The Return of the Wolf
It's been generations since people in the Rocky Mountain West have heard the gray wolf's howl, or watched wolves lope in packs across windswept snowfields.
Despite this fading presence, the wolf is at the center of a passionate debate over who will control the use of land in the West. For the ranchers whose families have for generations sought to exterminate these cattle-eating predators, the wolf is viewed as a threat to a way of life. But for others, particularly those whose roots don't run deep in the West's agrarian culture, the wolf is a reassuring symbol of the wild in our midst.
In 1995, the battle of the wolf entered a new phase. Years of research and heated debate were distilled into the biologically insignificant release of 29 Canadian wolves into Yellowstone National Park and a wilderness area in north central Idaho. Another 37 wolves were reintroduced a year later, in January of 1996. In time, these wolves may expand their territories and again play a meaningful role as top-level predators. Or political muscle may slam the project aside.
If the reintroduction program continues, the prospects for these endangered animals are unclear. They must establish new territories and survive the harsh winters in unfamiliar mountains and valleys. And they must dodge bullets from people who hate wolves almost as much as they detest the faceless forces that thrust these animals back into their world.
From the earliest days, plans to reintroduce the wolf have sparked bitter fights between neighbors, politicians and scientists. In Congress, critics pound the podium, demanding that ranchers be spared the inevitable loss of livestock, while environmentalists assert the necessity of balanced ecosystems.
The debate carries on in the editorial pages of small-town papers, in congressional hearing rooms and in the courts.
The American Farm Bureau is suing the Department of the Interior, demanding that all reintroduced wolves be removed immediately. Even some environmental groups have their doubts. The Audubon Society has joined other organizations in an effort to stop the program, primarily because it designates wolves as "experimental, nonessential" in these areas, thereby giving far less protection to wolves who lived in these areas before the reintroduction program.

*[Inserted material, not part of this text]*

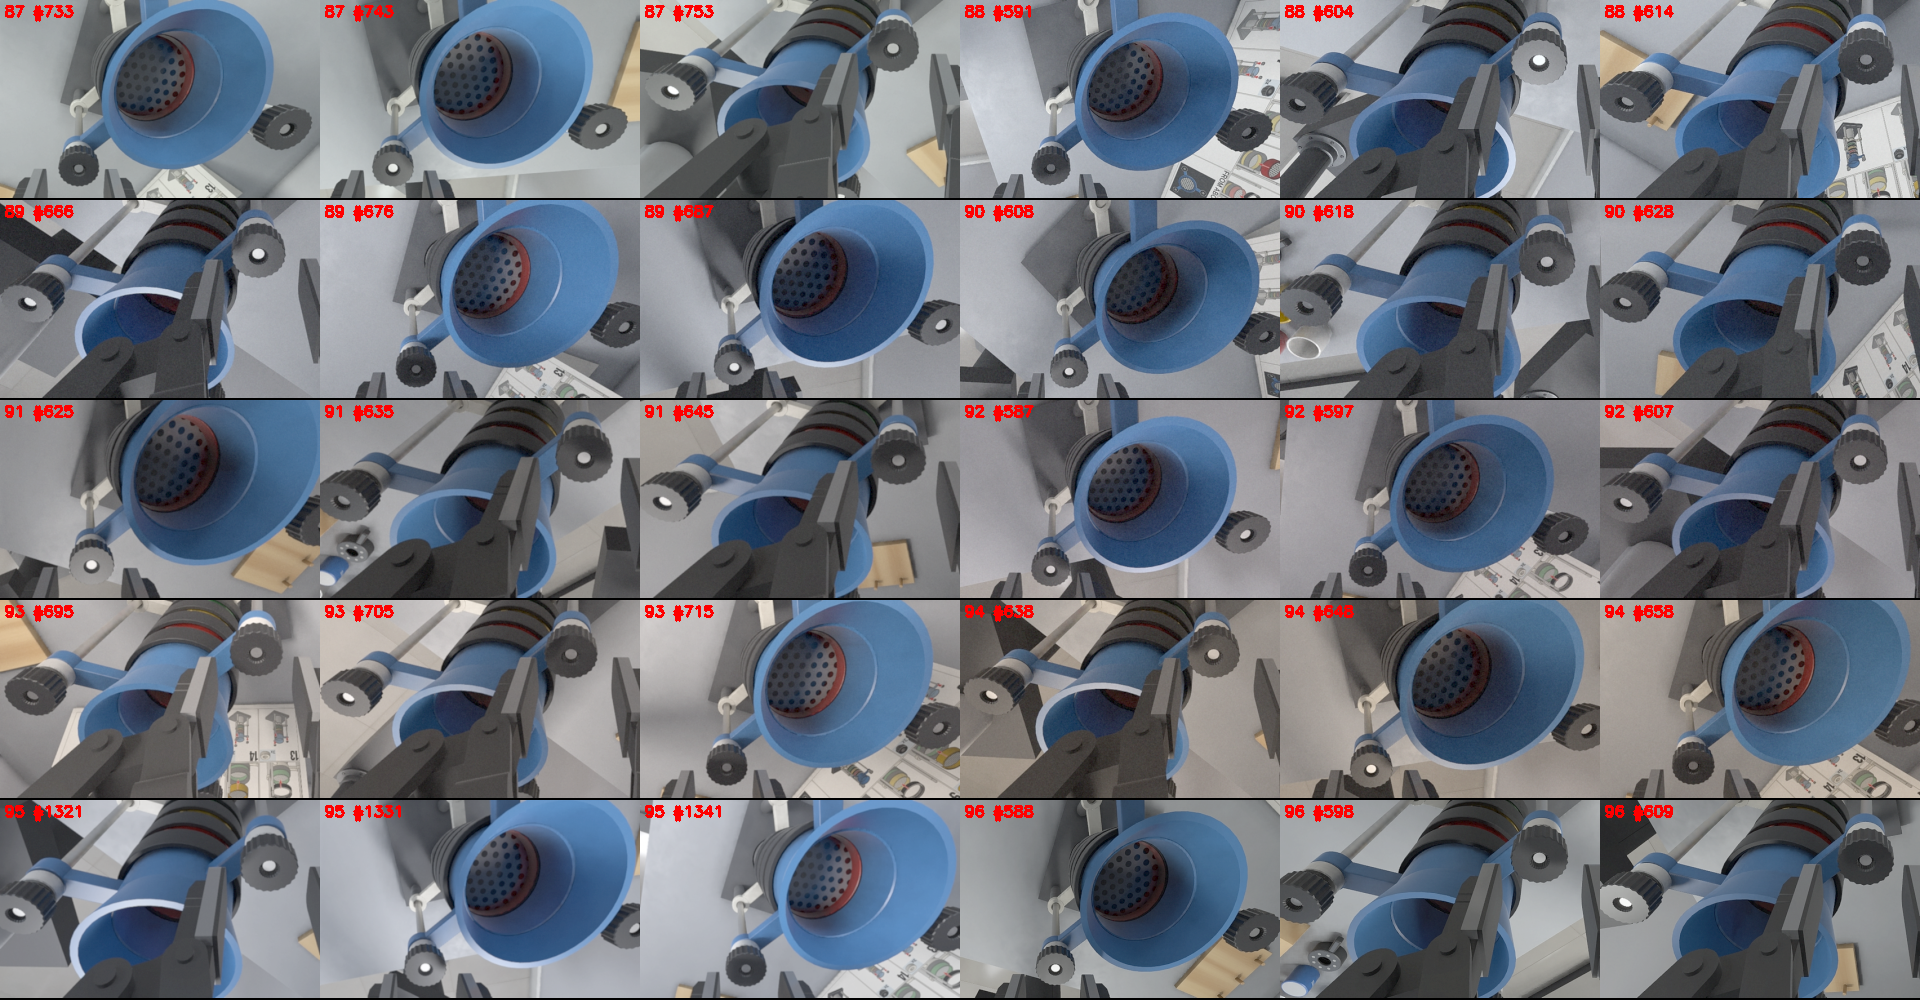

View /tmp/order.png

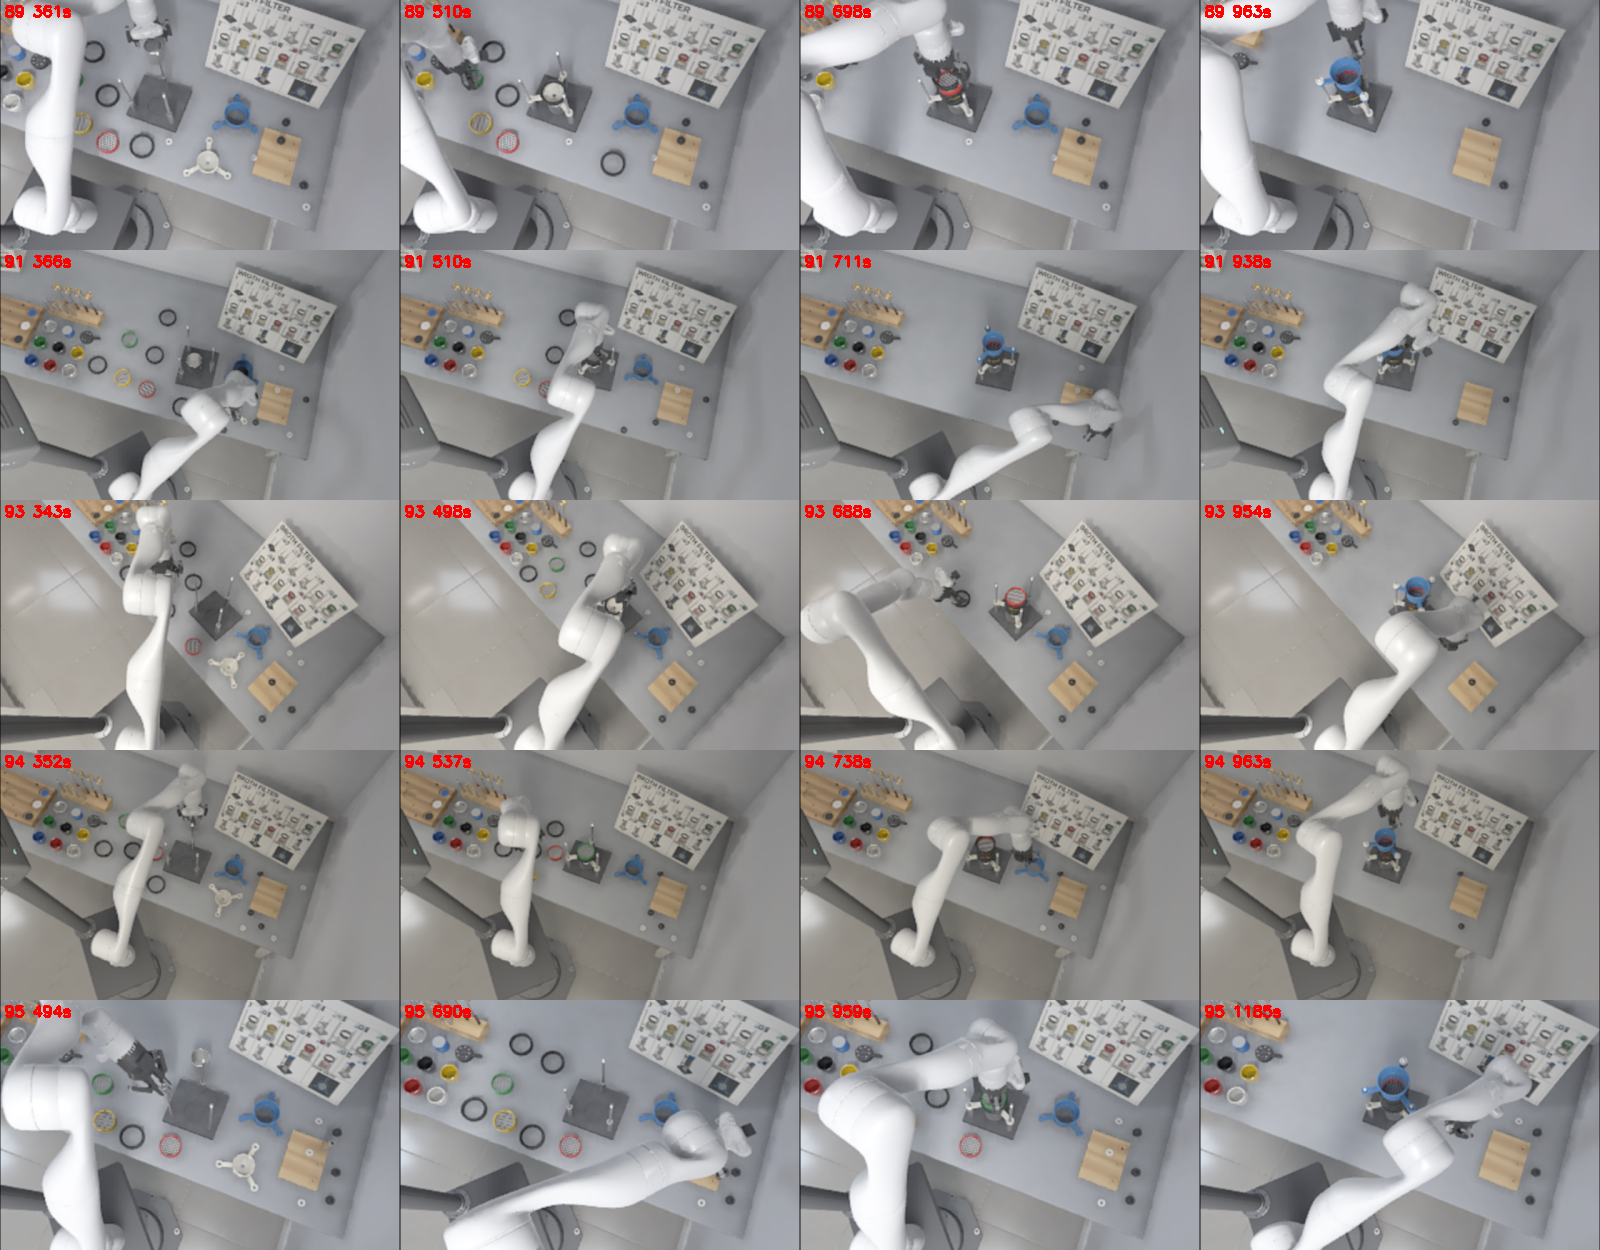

These legal debates are merely the most recent chapter in a century-old story that pits Western settlers against Canis lupus, the gray wolf.
Government-sponsored extermination campaigns began in the late 19th century. Fearing for their families and their livestock, settlers pursued the slaughter with zeal. Wolves were shot, poisoned, burned alive, dragged behind horses, and mutilated in the name of civic duty. And until just recently, federal bounties were offered for exterminating the animals. The wolf, once found in almost every habitat north of today's Mexico City, nearly disappeared from the lower 48 states by 1930.
In 1974 the gray wolf was listed as endangered. That same year a wolf recovery team began considering reintroduction of wolves into the northern Rockies. After 20 years of research and public debate, the U.S. Fish and Wildlife Service in May of 1994 issued its final Environmental Impact Statement, announcing its plan to reintroduce gray wolves to the northern Rockies on an "experimental basis."
Similar releases were planned for the next two to four years. The gray wolf will officially be "recovered" in the northern Rockies when there are 10 breeding pairs or about 100 wolves established in the region for three consecutive years.
To date, two of the original 29 are dead, both shot illegally. Of the wolves introduced this year, one was shot by the federal officials after it killed several sheep on a ranch near Yellowstone.
Faced with high expectations from all sides of the wolf debate, the handful of wolf packs now roaming the northern Rockies bear a heavy burden.
Wolf recovery coordinator Ed Bangs, working from his office in Helena, Montana, doubts the wolf will be able to measure up to either side's expectations.
"It's a constant problem," he says. "People attach such strong symbolism to wolves. They see wolves as carriers of human values--the end of western civilization or the savior of all mankind. With that kind of pressure put on an animal, wolves are going to disappoint us."